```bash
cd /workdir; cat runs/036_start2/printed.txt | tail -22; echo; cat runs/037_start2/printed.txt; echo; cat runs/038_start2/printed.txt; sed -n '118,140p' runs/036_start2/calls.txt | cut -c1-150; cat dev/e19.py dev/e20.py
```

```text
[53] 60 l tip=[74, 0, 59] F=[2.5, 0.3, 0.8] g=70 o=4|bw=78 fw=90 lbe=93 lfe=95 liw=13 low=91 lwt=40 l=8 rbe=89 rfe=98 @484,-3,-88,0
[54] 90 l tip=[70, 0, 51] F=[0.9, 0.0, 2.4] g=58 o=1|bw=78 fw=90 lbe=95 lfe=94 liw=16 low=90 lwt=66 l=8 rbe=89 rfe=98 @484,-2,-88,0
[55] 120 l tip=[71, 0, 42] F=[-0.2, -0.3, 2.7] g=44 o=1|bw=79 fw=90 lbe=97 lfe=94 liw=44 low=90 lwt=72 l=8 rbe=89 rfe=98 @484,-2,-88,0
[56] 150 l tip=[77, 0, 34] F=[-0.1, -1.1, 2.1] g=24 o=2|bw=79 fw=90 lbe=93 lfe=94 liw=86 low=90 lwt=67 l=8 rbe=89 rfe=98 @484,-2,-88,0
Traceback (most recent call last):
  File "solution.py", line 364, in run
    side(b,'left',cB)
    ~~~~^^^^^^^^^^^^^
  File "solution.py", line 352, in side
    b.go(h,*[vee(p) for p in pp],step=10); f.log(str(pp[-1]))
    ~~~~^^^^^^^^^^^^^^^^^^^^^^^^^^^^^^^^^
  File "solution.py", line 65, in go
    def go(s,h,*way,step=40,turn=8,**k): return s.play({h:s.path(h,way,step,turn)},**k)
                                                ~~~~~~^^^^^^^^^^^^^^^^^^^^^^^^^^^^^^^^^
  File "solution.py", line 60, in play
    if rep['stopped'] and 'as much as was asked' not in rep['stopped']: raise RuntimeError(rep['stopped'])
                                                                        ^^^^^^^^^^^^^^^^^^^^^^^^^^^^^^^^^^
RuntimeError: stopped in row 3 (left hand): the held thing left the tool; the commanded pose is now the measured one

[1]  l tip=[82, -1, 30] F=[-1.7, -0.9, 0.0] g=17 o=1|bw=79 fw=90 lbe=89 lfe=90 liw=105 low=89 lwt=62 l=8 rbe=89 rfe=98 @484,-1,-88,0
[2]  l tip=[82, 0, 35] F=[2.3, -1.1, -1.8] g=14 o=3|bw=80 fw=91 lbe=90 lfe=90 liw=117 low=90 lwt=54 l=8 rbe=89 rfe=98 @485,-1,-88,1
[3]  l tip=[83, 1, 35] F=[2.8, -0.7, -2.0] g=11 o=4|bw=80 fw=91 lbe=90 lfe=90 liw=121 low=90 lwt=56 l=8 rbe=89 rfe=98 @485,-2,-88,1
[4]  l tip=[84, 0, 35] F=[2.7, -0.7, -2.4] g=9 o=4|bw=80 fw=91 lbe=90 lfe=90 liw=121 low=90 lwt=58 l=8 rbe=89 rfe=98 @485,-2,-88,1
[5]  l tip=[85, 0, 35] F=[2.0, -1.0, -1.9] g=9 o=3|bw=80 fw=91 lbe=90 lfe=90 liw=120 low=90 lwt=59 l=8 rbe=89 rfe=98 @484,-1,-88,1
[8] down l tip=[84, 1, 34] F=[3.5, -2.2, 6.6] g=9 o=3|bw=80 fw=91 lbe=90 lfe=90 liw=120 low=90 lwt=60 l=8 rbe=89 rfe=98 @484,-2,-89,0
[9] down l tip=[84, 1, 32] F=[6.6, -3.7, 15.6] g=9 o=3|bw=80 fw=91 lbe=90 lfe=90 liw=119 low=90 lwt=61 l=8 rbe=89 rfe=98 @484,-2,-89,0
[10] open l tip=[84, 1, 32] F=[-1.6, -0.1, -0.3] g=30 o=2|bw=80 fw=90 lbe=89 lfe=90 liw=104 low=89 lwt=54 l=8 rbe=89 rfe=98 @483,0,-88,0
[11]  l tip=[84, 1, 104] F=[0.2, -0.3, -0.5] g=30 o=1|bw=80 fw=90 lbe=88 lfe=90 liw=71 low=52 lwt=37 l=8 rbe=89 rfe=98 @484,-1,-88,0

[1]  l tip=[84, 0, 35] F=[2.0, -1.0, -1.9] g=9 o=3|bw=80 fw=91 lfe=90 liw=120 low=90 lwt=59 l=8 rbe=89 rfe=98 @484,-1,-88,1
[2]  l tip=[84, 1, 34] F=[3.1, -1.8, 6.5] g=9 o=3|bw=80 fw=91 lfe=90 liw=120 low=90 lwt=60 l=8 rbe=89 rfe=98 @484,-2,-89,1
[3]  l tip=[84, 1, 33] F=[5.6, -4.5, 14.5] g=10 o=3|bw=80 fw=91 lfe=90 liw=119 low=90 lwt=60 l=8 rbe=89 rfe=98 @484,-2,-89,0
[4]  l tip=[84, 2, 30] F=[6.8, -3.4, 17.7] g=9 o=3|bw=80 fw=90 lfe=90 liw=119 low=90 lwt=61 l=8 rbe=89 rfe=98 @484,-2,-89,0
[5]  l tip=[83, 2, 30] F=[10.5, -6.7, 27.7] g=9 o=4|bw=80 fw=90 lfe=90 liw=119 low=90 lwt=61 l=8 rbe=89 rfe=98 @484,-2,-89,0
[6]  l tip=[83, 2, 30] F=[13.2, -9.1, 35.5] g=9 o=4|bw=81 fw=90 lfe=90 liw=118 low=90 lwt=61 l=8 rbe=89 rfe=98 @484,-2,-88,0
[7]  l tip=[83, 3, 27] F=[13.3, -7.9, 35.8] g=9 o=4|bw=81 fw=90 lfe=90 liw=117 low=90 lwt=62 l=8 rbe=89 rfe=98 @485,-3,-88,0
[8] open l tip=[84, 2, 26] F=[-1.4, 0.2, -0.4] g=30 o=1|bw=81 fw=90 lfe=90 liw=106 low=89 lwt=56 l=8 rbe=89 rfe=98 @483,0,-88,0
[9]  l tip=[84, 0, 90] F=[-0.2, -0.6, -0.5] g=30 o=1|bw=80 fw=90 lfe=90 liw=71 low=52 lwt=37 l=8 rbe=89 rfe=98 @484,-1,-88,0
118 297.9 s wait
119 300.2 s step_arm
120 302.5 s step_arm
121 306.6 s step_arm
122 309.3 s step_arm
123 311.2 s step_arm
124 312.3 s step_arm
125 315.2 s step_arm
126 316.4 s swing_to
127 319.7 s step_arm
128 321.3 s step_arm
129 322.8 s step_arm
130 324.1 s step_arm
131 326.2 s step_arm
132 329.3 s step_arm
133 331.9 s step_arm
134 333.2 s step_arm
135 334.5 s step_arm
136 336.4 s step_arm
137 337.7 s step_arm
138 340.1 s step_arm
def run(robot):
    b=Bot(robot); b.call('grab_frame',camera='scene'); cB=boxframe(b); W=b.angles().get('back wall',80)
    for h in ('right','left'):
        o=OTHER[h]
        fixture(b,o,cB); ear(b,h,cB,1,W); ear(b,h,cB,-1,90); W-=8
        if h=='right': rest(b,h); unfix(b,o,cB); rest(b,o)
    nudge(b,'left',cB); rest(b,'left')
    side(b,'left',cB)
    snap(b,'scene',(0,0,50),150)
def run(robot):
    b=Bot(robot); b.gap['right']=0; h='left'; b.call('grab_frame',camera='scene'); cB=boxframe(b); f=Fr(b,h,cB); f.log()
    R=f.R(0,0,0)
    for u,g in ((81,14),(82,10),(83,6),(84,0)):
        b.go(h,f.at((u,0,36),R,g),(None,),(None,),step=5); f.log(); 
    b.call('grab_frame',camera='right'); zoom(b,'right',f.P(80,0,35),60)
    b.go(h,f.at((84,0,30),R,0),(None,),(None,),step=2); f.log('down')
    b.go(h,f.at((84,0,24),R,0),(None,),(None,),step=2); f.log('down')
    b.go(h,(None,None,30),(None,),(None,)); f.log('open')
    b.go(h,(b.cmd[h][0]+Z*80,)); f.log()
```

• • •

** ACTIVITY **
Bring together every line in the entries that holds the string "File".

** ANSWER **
  File "solution.py", line 364, in run
  File "solution.py", line 352, in side
  File "solution.py", line 65, in go
  File "solution.py", line 60, in play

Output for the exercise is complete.